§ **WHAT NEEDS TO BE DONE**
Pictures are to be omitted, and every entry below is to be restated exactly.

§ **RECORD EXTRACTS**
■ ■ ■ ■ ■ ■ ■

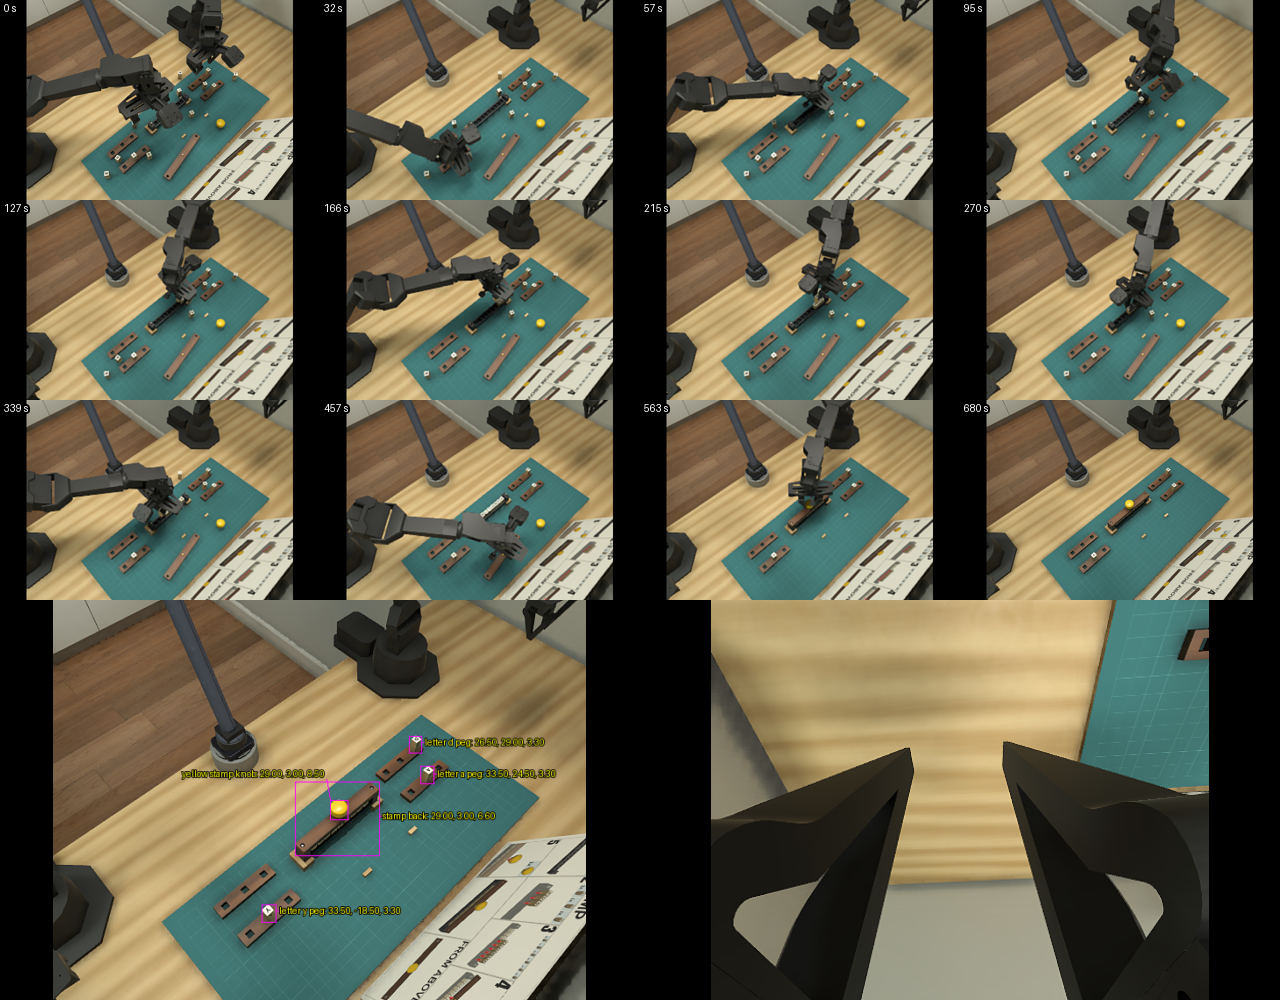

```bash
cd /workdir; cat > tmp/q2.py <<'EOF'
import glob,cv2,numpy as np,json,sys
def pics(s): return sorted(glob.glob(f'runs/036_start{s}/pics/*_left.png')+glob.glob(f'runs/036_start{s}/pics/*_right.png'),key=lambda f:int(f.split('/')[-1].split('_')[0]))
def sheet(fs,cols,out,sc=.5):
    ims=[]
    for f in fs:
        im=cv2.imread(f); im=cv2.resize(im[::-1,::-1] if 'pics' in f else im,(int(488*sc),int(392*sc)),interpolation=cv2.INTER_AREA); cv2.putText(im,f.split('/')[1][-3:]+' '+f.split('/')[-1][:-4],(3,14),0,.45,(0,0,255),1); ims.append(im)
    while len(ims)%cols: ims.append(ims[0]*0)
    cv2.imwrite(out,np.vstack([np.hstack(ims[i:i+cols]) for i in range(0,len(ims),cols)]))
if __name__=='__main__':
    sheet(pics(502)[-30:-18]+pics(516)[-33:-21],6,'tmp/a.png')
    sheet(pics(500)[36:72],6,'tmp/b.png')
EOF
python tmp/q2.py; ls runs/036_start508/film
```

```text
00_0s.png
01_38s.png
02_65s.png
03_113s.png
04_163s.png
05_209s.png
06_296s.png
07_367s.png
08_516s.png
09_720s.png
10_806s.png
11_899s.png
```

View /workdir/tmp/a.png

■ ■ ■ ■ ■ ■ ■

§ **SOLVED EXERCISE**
```bash
cd /workdir; cat > tmp/q2.py <<'EOF'
import glob,cv2,numpy as np,json,sys
def pics(s): return sorted(glob.glob(f'runs/036_start{s}/pics/*_left.png')+glob.glob(f'runs/036_start{s}/pics/*_right.png'),key=lambda f:int(f.split('/')[-1].split('_')[0]))
def sheet(fs,cols,out,sc=.5):
    ims=[]
    for f in fs:
        im=cv2.imread(f); im=cv2.resize(im[::-1,::-1] if 'pics' in f else im,(int(488*sc),int(392*sc)),interpolation=cv2.INTER_AREA); cv2.putText(im,f.split('/')[1][-3:]+' '+f.split('/')[-1][:-4],(3,14),0,.45,(0,0,255),1); ims.append(im)
    while len(ims)%cols: ims.append(ims[0]*0)
    cv2.imwrite(out,np.vstack([np.hstack(ims[i:i+cols]) for i in range(0,len(ims),cols)]))
if __name__=='__main__':
    sheet(pics(502)[-30:-18]+pics(516)[-33:-21],6,'tmp/a.png')
    sheet(pics(500)[36:72],6,'tmp/b.png')
EOF
python tmp/q2.py; ls runs/036_start508/film
```

```text
00_0s.png
01_38s.png
02_65s.png
03_113s.png
04_163s.png
05_209s.png
06_296s.png
07_367s.png
08_516s.png
09_720s.png
10_806s.png
11_899s.png
```

View /workdir/tmp/a.png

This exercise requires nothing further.